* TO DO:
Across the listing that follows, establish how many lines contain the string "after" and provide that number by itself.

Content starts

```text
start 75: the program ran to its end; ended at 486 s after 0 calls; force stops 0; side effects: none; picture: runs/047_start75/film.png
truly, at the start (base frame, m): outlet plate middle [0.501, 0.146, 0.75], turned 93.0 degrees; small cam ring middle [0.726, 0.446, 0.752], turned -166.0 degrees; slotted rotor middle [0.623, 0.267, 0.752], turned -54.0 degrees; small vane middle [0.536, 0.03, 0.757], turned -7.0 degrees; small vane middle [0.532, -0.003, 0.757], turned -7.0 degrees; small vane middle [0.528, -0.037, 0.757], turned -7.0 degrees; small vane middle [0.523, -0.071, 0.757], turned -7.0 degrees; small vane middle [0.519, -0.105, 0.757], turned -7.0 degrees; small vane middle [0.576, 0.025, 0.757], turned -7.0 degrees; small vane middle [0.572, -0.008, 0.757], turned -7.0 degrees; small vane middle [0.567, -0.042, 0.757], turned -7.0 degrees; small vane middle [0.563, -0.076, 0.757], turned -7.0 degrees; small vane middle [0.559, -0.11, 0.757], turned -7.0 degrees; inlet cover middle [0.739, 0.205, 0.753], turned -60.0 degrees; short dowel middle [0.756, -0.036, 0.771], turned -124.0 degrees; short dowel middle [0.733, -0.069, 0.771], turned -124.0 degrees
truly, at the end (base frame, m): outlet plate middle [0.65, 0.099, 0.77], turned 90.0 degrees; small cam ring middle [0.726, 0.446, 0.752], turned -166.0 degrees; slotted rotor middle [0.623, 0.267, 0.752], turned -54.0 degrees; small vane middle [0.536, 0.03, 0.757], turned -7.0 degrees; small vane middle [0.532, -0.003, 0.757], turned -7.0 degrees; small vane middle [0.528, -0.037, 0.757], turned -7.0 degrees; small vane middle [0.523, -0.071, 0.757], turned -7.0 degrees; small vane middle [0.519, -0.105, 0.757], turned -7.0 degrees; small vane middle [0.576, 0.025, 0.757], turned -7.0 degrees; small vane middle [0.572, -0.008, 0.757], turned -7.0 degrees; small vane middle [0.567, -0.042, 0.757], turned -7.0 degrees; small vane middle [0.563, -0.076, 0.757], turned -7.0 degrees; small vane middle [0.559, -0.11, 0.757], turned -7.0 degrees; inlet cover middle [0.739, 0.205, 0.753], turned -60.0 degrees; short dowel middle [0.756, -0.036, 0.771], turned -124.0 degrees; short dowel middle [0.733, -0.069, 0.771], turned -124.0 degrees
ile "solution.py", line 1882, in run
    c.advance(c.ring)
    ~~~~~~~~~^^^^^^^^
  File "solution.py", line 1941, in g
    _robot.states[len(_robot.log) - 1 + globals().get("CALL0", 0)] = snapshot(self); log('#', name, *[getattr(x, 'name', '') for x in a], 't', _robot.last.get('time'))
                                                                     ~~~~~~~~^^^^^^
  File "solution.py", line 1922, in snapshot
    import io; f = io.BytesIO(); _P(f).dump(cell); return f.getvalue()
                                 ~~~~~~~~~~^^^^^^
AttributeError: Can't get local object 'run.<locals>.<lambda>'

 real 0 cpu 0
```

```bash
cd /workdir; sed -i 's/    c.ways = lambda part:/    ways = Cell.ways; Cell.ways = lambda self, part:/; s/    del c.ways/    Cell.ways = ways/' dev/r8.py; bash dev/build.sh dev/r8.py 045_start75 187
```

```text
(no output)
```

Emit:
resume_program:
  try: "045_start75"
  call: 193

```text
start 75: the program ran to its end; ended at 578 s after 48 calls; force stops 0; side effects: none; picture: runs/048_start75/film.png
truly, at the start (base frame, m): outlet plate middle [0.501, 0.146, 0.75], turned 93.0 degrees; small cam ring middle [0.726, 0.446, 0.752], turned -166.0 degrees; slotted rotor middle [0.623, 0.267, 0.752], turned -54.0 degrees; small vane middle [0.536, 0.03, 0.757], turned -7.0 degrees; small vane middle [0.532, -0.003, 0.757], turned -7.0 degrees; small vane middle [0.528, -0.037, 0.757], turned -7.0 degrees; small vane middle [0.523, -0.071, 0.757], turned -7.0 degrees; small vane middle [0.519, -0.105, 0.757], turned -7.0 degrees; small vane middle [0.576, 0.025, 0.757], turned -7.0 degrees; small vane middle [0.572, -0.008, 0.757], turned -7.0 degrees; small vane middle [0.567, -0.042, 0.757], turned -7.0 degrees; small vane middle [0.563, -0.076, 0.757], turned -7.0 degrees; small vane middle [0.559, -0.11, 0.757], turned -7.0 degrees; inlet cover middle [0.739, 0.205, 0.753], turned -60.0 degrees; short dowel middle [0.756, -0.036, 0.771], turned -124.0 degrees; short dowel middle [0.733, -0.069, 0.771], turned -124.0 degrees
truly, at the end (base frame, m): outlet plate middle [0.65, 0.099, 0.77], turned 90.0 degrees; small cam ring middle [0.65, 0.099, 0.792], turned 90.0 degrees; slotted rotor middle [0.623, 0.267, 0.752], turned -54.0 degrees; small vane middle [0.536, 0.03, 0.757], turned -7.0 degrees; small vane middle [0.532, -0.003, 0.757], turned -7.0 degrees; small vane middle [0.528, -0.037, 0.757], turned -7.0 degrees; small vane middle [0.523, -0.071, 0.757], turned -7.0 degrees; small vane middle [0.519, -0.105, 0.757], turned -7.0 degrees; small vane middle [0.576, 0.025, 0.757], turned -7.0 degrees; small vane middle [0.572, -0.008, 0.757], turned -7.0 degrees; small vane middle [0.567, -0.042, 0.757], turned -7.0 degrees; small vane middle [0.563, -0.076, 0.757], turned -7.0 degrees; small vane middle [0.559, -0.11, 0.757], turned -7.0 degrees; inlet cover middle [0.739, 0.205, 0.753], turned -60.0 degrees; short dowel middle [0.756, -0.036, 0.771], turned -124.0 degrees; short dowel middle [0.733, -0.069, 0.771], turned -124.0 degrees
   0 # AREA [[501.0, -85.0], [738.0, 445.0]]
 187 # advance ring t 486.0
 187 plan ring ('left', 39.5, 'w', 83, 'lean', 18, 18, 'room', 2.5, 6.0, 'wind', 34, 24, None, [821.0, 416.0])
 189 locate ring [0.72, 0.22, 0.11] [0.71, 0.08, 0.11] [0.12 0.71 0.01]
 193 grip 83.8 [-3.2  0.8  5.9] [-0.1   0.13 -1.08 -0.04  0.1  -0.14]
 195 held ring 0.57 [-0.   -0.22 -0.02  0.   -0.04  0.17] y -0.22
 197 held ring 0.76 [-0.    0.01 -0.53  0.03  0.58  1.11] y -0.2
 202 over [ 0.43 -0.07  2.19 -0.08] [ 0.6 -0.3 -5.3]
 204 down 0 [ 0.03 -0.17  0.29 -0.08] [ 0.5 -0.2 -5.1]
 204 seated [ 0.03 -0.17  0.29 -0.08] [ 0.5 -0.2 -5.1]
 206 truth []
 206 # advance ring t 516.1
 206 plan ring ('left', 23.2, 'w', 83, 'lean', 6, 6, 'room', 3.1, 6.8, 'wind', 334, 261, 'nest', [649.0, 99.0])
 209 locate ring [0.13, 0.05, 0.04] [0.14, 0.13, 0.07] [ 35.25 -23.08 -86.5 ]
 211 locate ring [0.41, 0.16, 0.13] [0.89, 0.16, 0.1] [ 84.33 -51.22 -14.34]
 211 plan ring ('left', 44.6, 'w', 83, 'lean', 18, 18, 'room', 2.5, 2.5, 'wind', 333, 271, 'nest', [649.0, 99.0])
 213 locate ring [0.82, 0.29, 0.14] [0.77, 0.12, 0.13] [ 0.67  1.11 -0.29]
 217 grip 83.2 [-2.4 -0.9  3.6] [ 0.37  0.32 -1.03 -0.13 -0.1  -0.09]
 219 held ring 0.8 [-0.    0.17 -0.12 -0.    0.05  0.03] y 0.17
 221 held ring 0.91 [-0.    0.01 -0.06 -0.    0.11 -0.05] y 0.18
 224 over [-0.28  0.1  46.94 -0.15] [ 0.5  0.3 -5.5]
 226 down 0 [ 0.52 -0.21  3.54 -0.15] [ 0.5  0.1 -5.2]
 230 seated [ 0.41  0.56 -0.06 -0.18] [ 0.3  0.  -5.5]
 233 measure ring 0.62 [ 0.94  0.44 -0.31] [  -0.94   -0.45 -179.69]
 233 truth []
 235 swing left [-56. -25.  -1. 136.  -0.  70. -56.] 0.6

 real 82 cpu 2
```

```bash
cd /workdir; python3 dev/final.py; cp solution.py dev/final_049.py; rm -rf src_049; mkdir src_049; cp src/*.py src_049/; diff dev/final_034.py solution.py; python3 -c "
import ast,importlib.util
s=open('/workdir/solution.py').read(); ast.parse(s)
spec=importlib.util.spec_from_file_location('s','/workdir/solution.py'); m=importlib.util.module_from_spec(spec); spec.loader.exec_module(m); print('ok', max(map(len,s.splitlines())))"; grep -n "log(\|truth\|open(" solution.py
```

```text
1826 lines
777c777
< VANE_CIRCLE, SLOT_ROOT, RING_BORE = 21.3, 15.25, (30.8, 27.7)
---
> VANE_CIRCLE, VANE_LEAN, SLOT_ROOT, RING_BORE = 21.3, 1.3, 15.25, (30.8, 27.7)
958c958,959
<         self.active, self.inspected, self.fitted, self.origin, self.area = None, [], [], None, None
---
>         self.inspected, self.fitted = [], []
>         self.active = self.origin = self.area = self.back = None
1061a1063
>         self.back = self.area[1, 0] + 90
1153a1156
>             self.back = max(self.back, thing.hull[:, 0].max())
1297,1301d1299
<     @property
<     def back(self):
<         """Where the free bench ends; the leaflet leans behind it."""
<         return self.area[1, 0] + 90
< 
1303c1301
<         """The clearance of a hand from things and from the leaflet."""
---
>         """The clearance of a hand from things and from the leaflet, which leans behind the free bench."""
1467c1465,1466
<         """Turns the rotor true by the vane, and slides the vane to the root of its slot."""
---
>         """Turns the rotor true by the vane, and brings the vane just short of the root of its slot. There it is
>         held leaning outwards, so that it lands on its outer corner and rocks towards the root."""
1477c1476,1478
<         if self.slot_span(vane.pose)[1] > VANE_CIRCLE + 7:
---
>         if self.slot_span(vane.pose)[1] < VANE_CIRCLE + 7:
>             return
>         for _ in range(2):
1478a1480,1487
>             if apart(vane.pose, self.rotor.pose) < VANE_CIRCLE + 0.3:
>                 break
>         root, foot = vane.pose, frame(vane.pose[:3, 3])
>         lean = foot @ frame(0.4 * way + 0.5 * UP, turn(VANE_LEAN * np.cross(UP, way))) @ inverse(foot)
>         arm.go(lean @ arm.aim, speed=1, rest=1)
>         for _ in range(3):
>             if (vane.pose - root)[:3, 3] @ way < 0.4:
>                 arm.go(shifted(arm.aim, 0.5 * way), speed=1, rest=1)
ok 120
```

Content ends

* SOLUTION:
2